= Raymond II (bishop of Palencia) =

Catalan churchman

Raymond II (died 1183), called Raimundo de Minerva, was a Catalan churchman and the bishop of Palencia in the kingdom of Castile from 1148.

King Sancho III of Castile refers to him as his avunculus (uncle), implying that he was a brother of the Empress Berengaria, a fellow Catalan. On the other hand, his surname "de Minerva" probably indicates that he came from a noble family of the Minervois, perhaps the same family as Count Ponce de Minerva. Prior to his elevation to the episcopacy, he was a monk at the Abbey of Cluny under Abbot Peter the Venerable. His appointment in 1148 to the see of Palencia was probably made on the urging of Berengaria. The empress was visiting Palenca in 1149 when she died.

Following the death of Alfonso VII in 1157, his empire was split between his sons: Sancho III taking Castile and Ferdinand II taking León. This division caused the region around Palencia, the Tierra de Campos, in western Castile to become a disputed zone. Into this context, Pope Alexander III sent a letter Raymond castigating him for "seeking the company of knights more than was appropriate for a man in such a high post". Raymond was loyal to Sancho III and, after the latter's death in 1158, to his young son, King Alfonso VIII. In 1177 he went on a mission to England to retrieve Alfonso VIII's bride, Eleanor.

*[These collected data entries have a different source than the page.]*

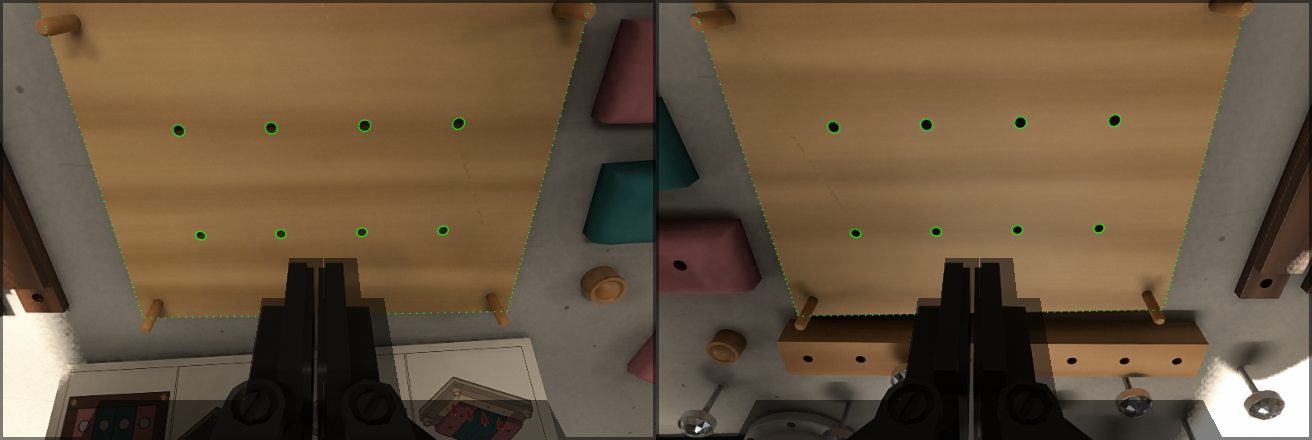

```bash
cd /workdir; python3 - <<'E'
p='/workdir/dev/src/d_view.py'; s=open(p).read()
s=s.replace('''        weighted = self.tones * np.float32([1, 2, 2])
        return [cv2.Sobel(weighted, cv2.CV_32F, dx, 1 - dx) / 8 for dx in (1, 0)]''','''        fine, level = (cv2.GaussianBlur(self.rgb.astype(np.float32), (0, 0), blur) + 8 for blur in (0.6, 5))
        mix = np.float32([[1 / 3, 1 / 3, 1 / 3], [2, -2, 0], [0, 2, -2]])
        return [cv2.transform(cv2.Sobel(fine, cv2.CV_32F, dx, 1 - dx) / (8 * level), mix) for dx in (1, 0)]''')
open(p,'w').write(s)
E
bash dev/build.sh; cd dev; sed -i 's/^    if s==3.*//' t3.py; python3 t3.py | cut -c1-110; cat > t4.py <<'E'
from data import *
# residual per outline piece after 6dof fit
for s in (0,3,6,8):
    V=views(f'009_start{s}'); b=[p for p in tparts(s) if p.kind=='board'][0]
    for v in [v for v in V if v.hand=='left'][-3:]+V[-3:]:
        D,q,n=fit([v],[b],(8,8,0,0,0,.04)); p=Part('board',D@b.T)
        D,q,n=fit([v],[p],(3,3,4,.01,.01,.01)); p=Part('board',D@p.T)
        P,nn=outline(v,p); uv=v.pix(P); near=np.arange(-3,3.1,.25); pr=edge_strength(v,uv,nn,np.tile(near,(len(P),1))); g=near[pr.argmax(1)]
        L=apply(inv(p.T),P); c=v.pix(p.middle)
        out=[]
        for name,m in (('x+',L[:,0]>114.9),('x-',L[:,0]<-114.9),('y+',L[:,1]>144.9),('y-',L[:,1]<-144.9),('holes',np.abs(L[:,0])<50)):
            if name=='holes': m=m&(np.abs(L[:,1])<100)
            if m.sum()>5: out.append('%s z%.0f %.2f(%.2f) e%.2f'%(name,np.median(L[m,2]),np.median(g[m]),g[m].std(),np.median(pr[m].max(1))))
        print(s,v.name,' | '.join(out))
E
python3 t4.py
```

Raymond was the last of a series of Catalan bishops going back over a century to the restoration of the diocese of Palencia in 1035, and he continued to favour Catalans for positions. A single document of 1162 shows several clerics with Catalan names: the deacon Bernard Simon, the archdeacons Raymond Arnaldi and Bernard Pessun, Abbot Berengar of Hermidas, the episcopal chaplain Garnerius and the diocesan chancellor Martin Ermengaudi. Raymond did not call any diocesan synods, nor did he travel widely in his diocese or show a great interest in restoring churches, but he developed the system of council and archdeaconries through which the diocese was administered. He also favoured economic development and the settlement of underpopulated areas. The first university-educated masters (magistri) also arrived in Palencia during his term. The cathedral school developed under Raymond—which educated men like Domingo de Caleruega, Pedro González Telmo and perhaps Gonzalo de Berceo—became the basis of the University of Palencia after Raymond's death.